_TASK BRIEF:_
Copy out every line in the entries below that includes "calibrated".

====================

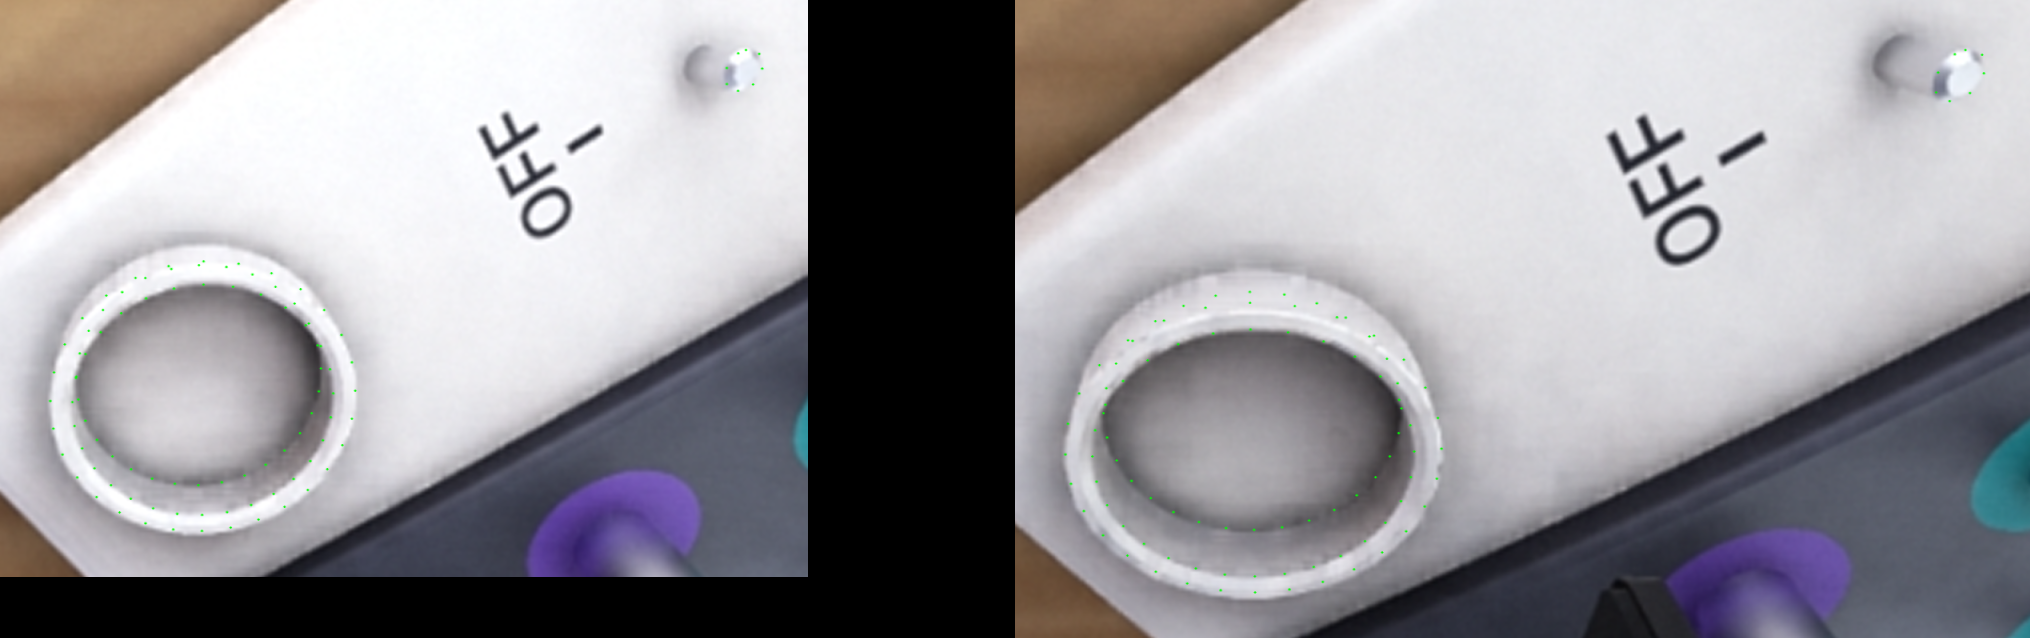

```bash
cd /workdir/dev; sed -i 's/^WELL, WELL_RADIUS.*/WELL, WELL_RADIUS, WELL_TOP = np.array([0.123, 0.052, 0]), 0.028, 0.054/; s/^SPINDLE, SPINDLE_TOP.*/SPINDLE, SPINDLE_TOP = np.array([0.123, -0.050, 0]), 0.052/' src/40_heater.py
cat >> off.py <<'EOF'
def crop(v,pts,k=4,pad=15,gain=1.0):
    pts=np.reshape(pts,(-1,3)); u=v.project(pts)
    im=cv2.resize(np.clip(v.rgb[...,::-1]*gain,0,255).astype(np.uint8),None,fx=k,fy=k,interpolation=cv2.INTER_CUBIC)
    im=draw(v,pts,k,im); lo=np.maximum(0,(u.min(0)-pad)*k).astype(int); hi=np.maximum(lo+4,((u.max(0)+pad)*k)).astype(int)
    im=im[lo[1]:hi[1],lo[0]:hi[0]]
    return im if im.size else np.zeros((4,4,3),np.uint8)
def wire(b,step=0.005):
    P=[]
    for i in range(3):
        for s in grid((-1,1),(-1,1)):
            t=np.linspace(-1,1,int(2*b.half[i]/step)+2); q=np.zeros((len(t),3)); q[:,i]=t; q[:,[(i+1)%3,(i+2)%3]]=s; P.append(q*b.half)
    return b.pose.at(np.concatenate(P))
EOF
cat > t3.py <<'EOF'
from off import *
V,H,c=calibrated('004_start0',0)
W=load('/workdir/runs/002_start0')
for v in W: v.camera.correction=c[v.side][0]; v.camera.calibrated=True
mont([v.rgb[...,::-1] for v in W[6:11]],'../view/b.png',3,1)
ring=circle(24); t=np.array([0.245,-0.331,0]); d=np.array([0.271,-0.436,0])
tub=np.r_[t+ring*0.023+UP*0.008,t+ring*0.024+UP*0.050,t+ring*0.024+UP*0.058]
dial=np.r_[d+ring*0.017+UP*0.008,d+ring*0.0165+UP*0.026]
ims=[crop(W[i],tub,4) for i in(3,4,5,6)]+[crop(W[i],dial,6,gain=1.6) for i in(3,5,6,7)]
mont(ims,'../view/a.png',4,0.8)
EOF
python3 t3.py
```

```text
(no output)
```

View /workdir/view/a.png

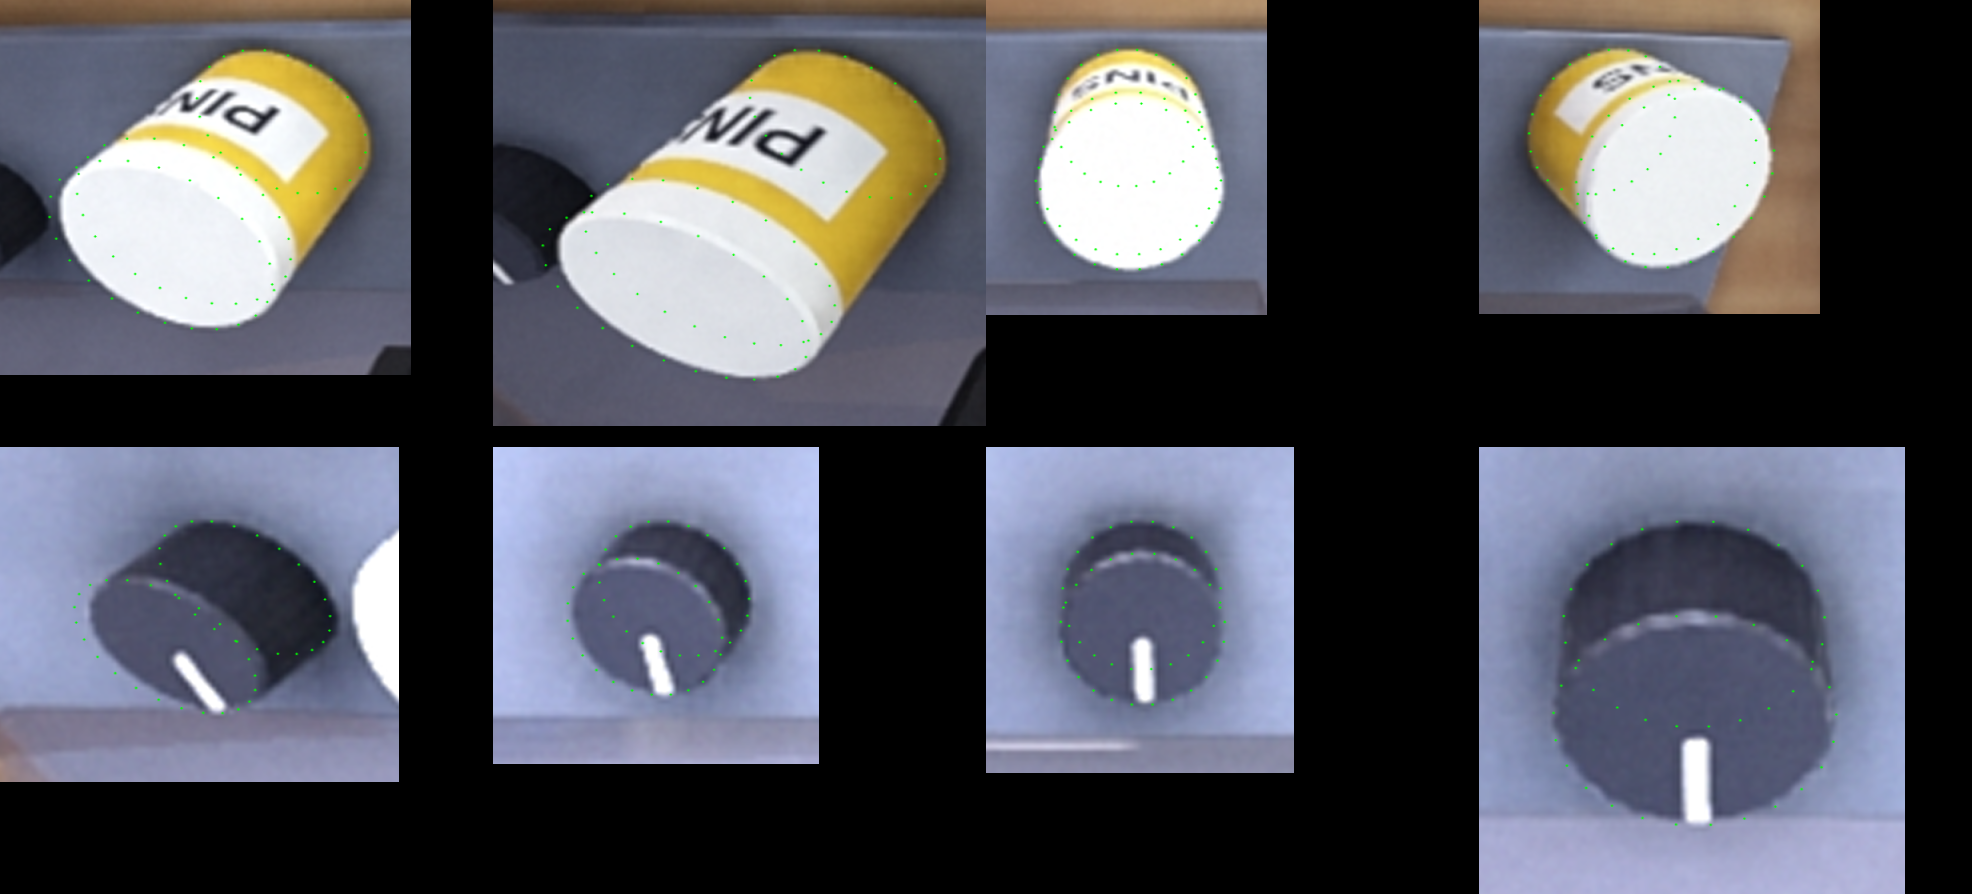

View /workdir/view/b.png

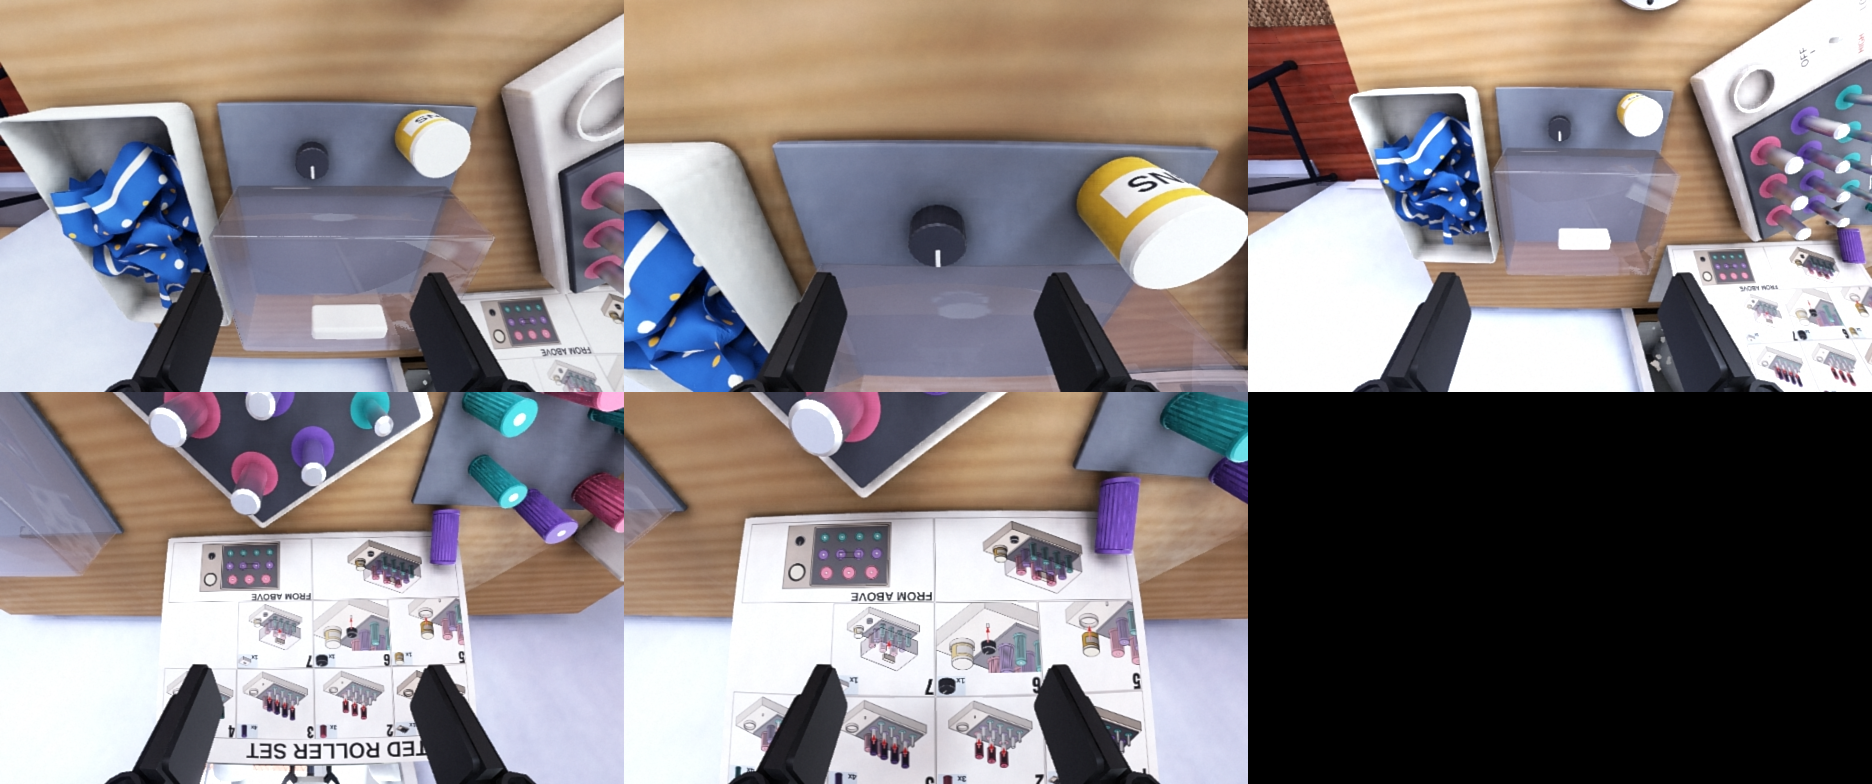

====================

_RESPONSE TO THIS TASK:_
V,H,c=calibrated('004_start0',0)
for v in W: v.camera.correction=c[v.side][0]; v.camera.calibrated=True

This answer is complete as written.